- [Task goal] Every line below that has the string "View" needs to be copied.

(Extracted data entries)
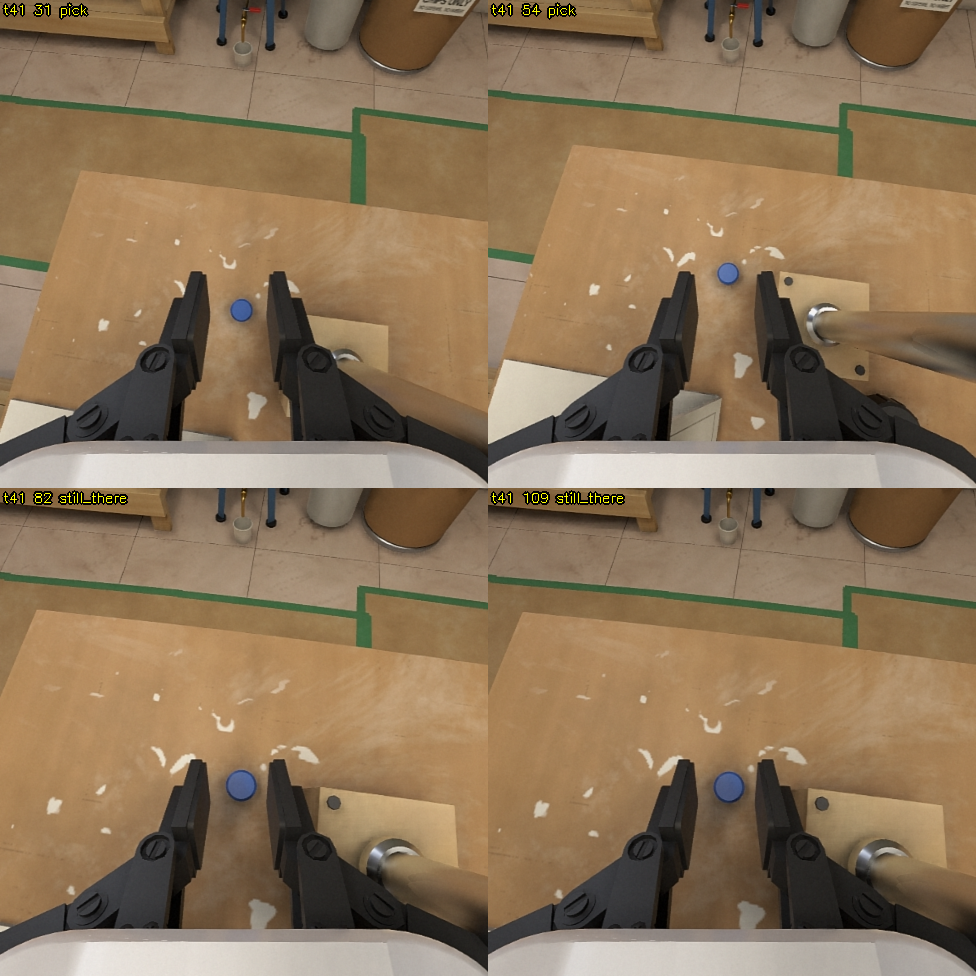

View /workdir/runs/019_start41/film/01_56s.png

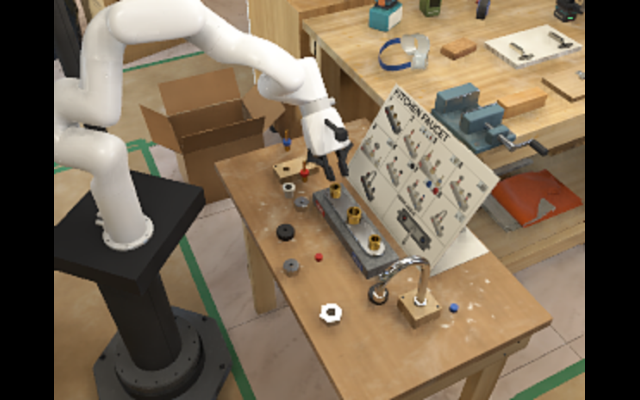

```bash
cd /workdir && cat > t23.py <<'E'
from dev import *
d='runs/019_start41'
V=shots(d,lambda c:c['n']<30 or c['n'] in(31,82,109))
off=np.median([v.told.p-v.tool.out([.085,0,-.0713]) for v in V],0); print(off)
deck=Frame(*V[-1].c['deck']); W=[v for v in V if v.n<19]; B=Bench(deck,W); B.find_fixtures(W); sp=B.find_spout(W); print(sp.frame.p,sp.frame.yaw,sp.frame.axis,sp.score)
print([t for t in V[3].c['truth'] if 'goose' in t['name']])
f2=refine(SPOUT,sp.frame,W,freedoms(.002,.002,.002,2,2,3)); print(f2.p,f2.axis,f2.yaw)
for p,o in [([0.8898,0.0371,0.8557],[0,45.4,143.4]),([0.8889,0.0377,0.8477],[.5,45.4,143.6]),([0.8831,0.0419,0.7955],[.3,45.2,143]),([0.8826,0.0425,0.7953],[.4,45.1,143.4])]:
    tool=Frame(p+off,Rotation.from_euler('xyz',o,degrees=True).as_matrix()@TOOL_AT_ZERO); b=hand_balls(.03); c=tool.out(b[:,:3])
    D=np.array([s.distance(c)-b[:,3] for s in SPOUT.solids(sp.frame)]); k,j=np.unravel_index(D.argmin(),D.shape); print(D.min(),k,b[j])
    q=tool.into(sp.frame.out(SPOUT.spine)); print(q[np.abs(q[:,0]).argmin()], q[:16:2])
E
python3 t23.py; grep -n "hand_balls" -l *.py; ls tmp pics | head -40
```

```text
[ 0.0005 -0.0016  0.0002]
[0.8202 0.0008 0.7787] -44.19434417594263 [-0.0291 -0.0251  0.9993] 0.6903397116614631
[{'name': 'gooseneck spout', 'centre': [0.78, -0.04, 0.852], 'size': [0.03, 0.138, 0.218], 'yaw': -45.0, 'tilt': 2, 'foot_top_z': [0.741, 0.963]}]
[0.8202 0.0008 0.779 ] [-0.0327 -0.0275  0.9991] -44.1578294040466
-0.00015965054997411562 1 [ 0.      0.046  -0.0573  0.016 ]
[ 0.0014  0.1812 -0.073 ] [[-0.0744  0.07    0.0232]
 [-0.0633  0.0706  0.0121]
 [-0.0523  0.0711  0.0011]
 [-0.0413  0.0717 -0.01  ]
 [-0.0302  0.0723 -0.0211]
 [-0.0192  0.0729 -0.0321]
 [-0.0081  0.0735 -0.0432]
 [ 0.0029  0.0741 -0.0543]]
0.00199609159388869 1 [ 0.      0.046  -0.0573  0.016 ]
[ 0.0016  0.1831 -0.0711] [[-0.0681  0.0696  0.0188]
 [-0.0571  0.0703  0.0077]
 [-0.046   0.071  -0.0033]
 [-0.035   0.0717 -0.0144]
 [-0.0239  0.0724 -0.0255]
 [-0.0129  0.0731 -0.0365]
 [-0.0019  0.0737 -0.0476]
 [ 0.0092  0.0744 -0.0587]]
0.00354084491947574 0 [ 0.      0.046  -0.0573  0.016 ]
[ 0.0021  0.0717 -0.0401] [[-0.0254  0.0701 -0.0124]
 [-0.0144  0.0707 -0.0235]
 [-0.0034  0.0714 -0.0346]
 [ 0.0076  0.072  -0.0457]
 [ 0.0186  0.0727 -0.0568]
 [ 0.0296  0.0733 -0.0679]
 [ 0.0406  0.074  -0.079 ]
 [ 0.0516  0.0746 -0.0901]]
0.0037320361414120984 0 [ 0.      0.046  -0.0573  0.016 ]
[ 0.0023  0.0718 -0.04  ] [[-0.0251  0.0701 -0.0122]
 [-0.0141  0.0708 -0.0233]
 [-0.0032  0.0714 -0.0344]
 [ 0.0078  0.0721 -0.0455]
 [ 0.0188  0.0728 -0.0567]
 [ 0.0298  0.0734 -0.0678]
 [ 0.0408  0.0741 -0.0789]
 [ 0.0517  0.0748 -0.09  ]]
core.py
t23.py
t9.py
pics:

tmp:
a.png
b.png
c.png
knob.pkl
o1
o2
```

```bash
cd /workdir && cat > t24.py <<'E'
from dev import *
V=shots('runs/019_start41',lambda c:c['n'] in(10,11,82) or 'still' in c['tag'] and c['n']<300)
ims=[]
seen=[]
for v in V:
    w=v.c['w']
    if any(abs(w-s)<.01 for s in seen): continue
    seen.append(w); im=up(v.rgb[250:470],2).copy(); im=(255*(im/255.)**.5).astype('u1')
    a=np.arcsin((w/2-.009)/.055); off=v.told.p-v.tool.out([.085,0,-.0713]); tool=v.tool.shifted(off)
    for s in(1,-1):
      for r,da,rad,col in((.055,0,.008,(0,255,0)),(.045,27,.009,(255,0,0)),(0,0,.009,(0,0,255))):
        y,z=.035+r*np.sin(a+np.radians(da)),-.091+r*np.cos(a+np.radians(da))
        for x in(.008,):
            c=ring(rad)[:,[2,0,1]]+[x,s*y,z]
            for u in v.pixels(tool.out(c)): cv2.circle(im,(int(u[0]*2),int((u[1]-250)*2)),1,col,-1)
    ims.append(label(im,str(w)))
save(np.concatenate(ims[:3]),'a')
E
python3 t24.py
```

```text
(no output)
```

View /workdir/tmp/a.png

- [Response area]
View /workdir/runs/019_start41/film/01_56s.png
View /workdir/tmp/a.png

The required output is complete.